C'est sans aucun doute l'une des réussites de Cecil B. De Mille dans un genre où il connut ses plus gros succès, malgré son traitement des civilisations antiques très discutable. Je le trouve...
Cecil B DeMille a réalisé ce péplum en technicolor en 1949. Le film relate le passage archi connu du Livre des Juges où Samson, hébreu doué d'une force physique hors norme lutte contre les philistins qui asservissent son peuple.
Je ne cache pas que j'aime ce film pour bien des raisons.
D'abord l'histoire est belle qui décrit Samson, un homme très fort tout en étant très faible. C'est un peu la magie du cinéma d'illustrer le personnage, fascinant, décrit en quelques lignes dans la Bible où on se perd en conjectures sur les pourquoi et les comment.
Qu'avait donc Dalila pour réussir à transformer un grand costaud en lavette ?
Au départ, Samson était amoureux de Semadar et dédaignait sa sœur, Dalila, pourtant bien plus "goûteuse" et de plus amoureuse de Samson ... D'ailleurs c'est ce dédain qui va finir par être sa perte... Mais n'allons pas refaire l'histoire!
Et puis, j'adore les décors et les costumes (dont je me fous complètement de savoir s'ils sont ou non conformes à une quelconque réalité historique). Les casques dorés des philistins, comme les robes et les bijoux de Dalila ont un charme fou. Kitsch peut-être mais un charme fou.

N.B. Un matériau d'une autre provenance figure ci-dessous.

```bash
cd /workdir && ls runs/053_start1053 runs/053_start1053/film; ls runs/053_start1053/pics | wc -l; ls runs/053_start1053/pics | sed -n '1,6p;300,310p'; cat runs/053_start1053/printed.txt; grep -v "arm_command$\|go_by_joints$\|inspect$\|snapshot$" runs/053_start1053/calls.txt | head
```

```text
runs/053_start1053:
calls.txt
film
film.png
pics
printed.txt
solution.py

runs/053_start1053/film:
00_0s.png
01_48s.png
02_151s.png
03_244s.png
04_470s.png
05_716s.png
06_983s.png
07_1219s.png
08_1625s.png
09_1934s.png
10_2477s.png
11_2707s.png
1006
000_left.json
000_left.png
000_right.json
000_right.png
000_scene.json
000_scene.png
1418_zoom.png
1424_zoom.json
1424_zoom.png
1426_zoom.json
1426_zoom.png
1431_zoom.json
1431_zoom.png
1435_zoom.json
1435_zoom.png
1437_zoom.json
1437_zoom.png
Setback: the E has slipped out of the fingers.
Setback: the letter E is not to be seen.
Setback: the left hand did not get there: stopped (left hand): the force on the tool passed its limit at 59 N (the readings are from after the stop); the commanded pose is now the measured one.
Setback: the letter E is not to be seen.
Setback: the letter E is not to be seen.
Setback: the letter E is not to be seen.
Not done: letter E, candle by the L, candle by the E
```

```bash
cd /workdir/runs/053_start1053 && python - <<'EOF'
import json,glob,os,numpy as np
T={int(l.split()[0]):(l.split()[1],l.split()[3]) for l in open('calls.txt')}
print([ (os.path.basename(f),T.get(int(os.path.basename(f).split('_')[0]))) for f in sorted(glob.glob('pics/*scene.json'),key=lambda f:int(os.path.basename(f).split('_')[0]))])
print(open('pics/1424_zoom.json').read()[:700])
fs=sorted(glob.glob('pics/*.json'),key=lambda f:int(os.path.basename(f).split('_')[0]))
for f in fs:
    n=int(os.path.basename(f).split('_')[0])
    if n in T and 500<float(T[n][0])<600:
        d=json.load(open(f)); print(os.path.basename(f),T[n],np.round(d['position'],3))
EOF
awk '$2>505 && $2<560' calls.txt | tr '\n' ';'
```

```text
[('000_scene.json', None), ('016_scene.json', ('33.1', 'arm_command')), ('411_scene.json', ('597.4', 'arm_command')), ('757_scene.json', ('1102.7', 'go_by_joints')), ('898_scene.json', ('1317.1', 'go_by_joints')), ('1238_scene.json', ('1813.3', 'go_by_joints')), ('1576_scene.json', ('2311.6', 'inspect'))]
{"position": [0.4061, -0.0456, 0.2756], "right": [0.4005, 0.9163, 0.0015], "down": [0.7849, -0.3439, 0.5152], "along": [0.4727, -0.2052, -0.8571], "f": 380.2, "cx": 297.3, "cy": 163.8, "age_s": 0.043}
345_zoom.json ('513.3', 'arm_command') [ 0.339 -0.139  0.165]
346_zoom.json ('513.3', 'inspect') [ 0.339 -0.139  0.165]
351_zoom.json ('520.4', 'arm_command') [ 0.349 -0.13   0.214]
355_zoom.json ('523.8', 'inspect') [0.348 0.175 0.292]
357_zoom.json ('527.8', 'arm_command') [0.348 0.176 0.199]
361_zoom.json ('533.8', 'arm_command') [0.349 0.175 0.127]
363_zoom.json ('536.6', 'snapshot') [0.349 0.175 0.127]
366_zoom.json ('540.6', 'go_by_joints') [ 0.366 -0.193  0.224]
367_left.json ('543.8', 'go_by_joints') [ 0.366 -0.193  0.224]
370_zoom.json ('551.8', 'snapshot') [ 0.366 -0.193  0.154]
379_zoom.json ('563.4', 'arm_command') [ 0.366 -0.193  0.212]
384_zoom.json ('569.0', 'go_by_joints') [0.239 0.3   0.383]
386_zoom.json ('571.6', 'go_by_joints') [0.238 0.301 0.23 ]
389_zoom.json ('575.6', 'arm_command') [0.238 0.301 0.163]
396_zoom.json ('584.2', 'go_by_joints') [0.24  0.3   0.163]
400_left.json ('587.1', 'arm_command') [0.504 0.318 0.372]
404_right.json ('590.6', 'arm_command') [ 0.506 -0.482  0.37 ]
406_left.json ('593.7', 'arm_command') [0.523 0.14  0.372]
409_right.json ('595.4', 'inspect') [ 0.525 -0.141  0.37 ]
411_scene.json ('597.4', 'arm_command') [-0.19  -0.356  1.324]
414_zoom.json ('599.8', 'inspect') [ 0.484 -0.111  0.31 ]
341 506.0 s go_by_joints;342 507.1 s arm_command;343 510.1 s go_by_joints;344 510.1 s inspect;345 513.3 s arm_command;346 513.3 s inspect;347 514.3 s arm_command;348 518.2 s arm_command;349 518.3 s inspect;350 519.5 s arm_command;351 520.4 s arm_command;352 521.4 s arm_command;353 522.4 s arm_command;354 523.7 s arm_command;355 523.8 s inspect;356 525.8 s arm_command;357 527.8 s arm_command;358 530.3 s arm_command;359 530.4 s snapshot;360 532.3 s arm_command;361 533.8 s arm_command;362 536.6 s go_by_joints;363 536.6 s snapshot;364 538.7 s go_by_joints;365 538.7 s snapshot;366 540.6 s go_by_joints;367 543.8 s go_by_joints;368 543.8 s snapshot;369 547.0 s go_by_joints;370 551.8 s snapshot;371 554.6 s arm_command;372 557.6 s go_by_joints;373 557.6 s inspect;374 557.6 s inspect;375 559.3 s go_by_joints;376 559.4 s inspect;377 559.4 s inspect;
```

Les décors que ce soit le temple de Dagon ou la retraite paradisiaque où se sont réfugiés Samson et Dalila sont magnifiques
Et puis, il y a les acteurs !
Victor Mature, qu'on ne présente plus dans les péplums, fait merveille ici en grand costaud qui attaque un lion à mains nues mais tombe dans les pièges tendus par Dalila.
Hedi Lamar, dans le rôle de Dalila, a certainement le rôle le plus complexe car sa haine et son amour pour Samson sont complètement indissociables. La sensualité de Dalila à fleur de peau fait merveille. La scène où elle se rend compte qu'elle a été manipulée en voyant Samson aveugle touche au sublime, sa haine se transformant en amour désespéré...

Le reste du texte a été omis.